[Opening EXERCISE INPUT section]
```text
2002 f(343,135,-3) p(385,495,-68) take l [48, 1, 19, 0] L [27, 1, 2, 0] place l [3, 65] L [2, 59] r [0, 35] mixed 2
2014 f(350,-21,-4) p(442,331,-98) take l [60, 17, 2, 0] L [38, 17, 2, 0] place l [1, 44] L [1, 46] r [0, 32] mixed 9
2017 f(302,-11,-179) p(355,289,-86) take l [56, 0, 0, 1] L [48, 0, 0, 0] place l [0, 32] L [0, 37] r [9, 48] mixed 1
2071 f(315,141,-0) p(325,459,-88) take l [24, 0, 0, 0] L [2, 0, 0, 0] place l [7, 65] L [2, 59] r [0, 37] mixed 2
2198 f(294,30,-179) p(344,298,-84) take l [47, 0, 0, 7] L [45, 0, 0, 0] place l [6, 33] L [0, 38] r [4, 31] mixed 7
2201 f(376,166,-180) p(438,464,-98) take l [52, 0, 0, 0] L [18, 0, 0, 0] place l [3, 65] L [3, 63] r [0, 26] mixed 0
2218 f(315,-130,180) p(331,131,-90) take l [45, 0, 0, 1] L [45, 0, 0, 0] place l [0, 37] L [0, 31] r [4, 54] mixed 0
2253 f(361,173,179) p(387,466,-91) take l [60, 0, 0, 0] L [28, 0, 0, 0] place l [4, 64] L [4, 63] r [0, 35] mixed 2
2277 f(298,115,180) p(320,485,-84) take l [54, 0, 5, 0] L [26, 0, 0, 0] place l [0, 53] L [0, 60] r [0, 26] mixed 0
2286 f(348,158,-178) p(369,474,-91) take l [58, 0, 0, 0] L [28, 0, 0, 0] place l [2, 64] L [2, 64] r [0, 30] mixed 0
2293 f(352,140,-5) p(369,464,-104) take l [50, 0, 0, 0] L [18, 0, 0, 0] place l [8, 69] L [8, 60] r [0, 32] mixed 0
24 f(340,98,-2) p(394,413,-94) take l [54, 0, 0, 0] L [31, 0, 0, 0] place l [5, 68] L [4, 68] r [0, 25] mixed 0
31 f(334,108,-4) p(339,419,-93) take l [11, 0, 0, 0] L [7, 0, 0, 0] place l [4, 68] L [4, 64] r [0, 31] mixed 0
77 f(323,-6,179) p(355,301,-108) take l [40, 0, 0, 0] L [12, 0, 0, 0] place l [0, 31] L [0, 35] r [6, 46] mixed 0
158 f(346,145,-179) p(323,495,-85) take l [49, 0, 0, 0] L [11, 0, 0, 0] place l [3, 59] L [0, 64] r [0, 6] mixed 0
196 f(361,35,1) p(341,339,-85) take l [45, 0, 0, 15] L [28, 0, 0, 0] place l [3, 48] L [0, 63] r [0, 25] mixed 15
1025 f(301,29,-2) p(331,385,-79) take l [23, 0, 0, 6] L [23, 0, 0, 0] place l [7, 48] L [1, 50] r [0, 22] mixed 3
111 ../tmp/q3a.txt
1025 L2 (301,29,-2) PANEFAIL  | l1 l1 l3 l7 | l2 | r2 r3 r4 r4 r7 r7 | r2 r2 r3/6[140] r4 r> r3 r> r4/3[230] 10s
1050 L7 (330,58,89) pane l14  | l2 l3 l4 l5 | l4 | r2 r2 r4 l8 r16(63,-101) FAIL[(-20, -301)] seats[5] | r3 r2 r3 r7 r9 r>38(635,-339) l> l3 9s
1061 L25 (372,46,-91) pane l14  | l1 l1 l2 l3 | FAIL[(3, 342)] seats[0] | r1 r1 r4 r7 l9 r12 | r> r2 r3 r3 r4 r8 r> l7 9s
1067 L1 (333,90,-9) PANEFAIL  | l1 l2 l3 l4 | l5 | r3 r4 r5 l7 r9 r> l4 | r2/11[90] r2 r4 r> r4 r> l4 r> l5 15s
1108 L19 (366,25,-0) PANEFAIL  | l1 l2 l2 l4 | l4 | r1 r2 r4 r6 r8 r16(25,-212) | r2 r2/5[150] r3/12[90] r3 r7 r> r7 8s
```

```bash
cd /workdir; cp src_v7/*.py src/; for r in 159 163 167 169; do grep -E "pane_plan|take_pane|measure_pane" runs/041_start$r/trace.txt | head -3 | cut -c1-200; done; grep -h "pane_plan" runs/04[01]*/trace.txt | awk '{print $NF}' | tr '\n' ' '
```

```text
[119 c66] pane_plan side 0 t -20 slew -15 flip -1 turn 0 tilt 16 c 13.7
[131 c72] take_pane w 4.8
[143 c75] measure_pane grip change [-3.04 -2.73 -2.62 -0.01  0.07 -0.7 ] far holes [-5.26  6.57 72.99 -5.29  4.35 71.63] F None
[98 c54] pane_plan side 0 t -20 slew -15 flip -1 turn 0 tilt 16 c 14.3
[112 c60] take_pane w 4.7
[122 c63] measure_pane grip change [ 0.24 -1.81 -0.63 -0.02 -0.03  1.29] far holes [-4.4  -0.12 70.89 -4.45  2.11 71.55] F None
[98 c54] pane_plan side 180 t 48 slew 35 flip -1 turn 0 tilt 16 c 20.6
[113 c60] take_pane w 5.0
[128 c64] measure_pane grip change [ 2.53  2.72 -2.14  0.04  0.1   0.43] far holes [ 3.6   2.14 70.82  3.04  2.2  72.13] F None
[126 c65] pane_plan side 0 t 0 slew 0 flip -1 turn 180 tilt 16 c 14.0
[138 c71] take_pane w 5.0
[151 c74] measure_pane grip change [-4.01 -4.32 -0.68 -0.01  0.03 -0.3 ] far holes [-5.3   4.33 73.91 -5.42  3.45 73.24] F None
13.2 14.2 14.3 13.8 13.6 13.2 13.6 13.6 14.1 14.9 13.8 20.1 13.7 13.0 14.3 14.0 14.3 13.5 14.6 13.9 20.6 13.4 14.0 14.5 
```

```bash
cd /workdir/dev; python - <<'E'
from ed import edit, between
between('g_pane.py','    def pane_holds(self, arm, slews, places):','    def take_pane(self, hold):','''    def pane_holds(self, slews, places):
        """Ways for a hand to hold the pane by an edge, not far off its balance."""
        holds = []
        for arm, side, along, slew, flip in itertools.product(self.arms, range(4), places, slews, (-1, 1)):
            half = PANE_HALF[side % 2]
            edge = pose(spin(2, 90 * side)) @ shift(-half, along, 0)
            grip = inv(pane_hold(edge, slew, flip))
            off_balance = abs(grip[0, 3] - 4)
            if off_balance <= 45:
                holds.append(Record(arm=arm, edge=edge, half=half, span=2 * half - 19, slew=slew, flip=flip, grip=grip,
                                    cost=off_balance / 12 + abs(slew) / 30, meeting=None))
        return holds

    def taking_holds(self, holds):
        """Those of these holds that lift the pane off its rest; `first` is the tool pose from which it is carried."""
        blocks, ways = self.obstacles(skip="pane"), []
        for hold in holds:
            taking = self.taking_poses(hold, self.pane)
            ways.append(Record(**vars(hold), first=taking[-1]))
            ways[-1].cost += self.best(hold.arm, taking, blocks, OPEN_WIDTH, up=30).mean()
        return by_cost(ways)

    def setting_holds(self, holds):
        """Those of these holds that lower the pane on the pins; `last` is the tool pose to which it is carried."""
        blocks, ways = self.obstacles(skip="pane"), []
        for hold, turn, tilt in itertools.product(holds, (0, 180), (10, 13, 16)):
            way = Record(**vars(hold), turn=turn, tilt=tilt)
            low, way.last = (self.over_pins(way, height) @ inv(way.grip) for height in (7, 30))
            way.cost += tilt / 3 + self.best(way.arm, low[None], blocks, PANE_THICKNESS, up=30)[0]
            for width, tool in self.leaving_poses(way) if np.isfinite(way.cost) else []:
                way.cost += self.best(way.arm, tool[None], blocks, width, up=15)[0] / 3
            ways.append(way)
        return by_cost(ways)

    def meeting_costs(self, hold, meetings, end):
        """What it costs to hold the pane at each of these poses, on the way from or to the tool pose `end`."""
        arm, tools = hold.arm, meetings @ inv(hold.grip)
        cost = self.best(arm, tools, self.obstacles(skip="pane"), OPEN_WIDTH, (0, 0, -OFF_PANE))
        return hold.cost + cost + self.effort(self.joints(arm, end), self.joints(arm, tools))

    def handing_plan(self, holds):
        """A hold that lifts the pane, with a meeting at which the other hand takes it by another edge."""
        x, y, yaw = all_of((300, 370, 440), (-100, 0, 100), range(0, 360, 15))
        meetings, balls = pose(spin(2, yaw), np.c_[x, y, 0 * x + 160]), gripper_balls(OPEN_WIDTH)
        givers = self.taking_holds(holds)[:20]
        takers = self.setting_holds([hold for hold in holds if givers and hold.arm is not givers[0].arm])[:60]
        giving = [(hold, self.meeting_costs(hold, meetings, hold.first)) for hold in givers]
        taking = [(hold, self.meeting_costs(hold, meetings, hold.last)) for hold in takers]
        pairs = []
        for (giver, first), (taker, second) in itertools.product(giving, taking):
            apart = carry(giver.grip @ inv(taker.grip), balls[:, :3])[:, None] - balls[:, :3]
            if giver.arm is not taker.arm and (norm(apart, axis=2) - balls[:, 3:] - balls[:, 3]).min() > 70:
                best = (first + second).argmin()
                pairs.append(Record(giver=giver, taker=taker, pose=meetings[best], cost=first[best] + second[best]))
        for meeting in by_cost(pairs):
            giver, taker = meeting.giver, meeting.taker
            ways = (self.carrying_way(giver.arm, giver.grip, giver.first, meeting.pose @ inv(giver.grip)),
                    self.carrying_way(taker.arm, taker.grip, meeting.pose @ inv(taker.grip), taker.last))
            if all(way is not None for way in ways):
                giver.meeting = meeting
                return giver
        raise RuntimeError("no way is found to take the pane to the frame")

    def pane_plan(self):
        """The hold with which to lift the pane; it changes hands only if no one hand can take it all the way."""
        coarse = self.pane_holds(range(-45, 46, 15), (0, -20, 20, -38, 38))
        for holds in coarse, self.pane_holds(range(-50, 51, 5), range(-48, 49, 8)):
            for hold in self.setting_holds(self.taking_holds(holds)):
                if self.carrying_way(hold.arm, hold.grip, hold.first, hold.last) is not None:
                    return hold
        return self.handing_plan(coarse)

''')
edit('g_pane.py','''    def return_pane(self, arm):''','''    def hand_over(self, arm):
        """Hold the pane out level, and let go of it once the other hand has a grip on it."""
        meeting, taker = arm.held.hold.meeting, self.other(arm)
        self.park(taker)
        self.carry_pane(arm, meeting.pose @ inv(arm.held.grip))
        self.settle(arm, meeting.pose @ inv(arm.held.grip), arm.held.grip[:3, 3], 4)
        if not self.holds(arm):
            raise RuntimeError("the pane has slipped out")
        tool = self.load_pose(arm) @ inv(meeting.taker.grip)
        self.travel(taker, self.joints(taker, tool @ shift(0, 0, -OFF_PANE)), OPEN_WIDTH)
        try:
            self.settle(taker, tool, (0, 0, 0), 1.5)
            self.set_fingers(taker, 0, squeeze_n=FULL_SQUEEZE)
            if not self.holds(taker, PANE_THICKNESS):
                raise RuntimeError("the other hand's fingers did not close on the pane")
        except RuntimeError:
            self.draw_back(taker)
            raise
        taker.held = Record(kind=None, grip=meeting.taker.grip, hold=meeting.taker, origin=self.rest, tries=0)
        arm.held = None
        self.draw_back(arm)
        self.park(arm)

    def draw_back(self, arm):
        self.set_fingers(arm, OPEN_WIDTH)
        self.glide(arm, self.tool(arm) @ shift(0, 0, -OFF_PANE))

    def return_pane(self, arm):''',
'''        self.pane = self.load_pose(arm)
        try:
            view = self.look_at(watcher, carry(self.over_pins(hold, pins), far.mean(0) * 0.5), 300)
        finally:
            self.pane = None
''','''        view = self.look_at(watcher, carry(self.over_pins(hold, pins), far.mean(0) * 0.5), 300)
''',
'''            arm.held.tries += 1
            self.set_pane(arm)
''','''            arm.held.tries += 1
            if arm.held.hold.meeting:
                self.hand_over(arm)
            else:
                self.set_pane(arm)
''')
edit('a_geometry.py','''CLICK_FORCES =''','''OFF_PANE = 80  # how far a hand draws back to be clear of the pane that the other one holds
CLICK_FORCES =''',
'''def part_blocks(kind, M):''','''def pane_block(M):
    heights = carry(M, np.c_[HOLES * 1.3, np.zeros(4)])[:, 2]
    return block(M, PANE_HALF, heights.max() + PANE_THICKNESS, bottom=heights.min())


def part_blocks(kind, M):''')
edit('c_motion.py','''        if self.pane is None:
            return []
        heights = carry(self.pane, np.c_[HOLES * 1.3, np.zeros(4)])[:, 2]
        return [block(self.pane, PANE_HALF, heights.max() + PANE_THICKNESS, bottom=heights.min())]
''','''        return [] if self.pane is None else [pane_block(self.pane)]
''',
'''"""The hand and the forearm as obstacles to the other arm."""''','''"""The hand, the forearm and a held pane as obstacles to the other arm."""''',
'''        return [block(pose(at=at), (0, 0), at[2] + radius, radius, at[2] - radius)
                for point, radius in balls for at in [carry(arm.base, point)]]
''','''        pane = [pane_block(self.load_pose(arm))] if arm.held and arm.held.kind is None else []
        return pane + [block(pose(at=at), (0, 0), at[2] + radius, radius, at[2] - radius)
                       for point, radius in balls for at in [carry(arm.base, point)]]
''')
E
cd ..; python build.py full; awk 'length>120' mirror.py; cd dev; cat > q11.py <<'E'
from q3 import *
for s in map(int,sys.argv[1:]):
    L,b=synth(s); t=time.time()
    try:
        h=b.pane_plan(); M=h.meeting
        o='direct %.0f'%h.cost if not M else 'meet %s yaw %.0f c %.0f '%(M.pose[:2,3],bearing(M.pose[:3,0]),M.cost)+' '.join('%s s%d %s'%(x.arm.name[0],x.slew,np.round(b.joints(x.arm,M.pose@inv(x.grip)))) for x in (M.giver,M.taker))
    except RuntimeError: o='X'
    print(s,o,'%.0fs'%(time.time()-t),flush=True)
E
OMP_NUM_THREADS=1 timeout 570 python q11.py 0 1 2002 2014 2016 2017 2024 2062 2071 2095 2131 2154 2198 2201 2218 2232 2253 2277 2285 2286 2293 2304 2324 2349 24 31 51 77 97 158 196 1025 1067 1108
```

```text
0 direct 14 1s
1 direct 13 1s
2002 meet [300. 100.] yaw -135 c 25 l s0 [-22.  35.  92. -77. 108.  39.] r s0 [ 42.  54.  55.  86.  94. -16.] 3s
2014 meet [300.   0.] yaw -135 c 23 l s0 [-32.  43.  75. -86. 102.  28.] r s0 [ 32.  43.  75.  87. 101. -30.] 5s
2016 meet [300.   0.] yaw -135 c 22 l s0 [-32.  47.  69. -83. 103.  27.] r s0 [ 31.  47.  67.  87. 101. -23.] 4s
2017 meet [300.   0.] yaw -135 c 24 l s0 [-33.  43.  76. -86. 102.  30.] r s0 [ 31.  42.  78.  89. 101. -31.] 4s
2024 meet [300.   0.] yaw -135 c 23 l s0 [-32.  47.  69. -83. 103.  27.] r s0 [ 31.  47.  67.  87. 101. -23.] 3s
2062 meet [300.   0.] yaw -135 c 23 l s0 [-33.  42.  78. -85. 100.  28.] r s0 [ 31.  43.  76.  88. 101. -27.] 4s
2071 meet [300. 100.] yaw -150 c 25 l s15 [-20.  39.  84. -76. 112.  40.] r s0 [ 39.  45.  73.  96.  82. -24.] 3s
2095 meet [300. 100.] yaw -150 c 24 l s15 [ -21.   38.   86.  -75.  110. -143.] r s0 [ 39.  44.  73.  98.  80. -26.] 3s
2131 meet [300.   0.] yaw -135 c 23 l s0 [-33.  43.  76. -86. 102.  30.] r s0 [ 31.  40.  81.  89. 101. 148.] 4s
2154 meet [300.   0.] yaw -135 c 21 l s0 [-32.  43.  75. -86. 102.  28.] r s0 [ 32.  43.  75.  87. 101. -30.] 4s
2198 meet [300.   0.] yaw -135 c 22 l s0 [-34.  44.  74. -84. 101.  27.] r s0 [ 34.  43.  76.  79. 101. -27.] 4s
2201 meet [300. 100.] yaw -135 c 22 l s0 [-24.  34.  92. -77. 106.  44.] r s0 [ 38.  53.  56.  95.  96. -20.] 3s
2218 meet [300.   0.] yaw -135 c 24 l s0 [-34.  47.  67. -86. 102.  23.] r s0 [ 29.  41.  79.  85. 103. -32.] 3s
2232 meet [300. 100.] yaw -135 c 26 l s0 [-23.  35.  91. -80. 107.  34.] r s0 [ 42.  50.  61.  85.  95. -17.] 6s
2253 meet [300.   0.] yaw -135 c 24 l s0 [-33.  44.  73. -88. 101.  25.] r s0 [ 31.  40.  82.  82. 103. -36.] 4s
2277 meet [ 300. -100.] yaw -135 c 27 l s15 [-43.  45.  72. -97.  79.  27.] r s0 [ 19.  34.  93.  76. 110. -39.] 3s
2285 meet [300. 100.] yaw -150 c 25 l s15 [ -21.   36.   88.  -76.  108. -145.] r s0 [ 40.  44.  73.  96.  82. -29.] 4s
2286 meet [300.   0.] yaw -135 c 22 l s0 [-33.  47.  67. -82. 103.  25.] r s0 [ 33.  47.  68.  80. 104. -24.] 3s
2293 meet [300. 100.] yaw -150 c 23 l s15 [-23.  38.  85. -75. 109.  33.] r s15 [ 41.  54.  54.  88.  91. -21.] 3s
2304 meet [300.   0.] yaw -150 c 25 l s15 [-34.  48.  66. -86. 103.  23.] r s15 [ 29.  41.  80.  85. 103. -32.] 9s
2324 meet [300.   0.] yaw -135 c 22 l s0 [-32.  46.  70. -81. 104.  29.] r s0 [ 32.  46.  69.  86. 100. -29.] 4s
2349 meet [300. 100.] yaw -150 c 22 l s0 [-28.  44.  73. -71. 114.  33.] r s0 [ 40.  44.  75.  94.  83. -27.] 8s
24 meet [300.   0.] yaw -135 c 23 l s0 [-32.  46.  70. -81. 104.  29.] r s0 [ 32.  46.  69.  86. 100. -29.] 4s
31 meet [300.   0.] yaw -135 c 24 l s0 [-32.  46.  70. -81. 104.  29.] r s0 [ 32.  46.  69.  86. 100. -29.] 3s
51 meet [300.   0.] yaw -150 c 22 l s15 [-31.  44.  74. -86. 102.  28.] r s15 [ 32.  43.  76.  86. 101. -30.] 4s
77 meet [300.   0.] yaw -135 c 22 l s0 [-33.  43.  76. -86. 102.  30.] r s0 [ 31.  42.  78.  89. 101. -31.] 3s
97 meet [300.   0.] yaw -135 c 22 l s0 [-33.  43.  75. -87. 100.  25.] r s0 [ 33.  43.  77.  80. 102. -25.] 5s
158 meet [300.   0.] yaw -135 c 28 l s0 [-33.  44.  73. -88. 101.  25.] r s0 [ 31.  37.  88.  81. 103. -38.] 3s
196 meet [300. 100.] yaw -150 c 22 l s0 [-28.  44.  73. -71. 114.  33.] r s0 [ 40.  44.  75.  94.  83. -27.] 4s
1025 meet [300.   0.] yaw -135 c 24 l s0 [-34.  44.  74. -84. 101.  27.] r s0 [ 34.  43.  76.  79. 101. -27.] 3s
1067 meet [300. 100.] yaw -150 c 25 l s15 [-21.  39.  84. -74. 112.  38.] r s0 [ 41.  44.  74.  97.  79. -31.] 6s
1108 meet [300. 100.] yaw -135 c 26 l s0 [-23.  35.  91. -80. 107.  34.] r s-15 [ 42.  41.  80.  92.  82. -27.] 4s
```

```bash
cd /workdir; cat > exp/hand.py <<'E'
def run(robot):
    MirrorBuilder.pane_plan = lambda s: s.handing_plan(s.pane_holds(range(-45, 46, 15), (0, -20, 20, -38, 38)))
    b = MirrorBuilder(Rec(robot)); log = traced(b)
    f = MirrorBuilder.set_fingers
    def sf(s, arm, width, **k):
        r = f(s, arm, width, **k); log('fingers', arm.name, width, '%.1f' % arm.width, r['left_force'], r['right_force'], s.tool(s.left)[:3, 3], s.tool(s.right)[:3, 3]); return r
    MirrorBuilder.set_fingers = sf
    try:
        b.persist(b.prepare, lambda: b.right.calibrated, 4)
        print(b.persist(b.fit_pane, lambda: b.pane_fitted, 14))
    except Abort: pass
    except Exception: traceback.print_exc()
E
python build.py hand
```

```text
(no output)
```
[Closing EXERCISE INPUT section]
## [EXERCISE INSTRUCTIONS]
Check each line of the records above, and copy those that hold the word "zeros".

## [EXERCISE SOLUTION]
    heights = carry(M, np.c_[HOLES * 1.3, np.zeros(4)])[:, 2]
        heights = carry(self.pane, np.c_[HOLES * 1.3, np.zeros(4)])[:, 2]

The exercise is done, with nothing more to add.